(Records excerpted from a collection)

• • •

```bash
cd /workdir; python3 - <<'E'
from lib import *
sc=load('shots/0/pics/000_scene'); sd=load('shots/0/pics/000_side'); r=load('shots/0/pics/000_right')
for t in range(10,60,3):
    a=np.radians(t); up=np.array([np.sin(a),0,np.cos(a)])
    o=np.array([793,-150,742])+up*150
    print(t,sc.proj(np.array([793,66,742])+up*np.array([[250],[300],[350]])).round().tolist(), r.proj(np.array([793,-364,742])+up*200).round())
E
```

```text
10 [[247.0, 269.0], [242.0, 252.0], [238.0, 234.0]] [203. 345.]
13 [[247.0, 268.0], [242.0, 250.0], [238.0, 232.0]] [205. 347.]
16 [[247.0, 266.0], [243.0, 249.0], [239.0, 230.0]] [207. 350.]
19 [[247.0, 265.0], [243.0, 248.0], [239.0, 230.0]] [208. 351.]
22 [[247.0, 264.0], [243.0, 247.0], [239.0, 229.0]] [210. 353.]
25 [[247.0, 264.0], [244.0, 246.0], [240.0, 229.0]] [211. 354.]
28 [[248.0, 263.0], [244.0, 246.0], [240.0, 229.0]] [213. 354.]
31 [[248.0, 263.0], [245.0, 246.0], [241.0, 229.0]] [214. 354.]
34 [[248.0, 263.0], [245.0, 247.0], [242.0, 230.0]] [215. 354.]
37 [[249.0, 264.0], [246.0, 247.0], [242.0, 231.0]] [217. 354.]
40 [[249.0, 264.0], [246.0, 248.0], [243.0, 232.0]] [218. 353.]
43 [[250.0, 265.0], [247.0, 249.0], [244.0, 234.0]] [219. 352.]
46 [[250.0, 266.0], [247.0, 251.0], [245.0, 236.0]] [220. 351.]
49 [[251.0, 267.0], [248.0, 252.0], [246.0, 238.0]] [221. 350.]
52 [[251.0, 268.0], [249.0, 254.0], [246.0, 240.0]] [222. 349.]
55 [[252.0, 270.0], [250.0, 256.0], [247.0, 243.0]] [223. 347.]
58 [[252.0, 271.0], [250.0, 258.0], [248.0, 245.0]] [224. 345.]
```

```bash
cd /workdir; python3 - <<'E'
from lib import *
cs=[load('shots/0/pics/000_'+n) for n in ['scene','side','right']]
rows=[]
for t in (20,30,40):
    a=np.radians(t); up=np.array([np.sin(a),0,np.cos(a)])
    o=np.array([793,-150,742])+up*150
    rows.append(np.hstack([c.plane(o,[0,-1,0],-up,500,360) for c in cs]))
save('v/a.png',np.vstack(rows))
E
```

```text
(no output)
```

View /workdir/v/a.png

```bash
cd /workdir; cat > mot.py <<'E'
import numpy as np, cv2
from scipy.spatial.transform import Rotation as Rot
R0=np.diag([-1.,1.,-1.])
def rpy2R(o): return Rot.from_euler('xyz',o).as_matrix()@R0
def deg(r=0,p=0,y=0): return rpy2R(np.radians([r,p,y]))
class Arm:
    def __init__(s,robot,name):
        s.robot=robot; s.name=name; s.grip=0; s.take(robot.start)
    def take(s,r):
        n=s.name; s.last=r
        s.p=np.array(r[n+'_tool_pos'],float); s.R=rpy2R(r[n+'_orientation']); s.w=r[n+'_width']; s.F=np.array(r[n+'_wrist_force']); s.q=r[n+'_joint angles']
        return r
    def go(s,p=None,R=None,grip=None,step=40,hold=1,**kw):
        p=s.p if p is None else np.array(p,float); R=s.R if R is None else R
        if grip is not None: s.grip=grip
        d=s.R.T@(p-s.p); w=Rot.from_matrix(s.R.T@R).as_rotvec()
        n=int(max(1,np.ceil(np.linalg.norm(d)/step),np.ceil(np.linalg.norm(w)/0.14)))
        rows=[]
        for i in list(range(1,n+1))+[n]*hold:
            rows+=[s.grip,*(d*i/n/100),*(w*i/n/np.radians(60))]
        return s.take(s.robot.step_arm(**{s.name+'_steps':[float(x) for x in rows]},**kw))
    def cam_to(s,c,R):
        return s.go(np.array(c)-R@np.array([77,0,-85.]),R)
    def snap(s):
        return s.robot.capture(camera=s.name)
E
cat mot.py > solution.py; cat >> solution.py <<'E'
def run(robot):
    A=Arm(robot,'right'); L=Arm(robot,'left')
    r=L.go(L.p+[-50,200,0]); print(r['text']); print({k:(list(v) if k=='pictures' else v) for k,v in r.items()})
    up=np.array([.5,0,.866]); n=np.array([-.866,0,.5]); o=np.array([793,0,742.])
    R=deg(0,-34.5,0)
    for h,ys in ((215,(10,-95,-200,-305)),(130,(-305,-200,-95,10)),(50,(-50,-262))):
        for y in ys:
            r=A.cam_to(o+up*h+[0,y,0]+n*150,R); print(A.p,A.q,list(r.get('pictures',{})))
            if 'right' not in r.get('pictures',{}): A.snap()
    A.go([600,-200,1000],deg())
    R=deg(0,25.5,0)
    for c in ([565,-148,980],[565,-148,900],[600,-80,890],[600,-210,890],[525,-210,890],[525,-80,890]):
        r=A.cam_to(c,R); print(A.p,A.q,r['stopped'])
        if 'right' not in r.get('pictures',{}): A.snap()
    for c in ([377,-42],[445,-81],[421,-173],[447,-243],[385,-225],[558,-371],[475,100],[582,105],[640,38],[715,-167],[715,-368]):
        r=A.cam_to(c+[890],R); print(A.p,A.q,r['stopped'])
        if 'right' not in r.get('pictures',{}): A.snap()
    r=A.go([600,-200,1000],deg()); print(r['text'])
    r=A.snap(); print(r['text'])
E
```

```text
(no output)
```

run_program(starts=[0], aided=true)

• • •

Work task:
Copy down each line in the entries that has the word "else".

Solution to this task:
        p=s.p if p is None else np.array(p,float); R=s.R if R is None else R
    r=L.go(L.p+[-50,200,0]); print(r['text']); print({k:(list(v) if k=='pictures' else v) for k,v in r.items()})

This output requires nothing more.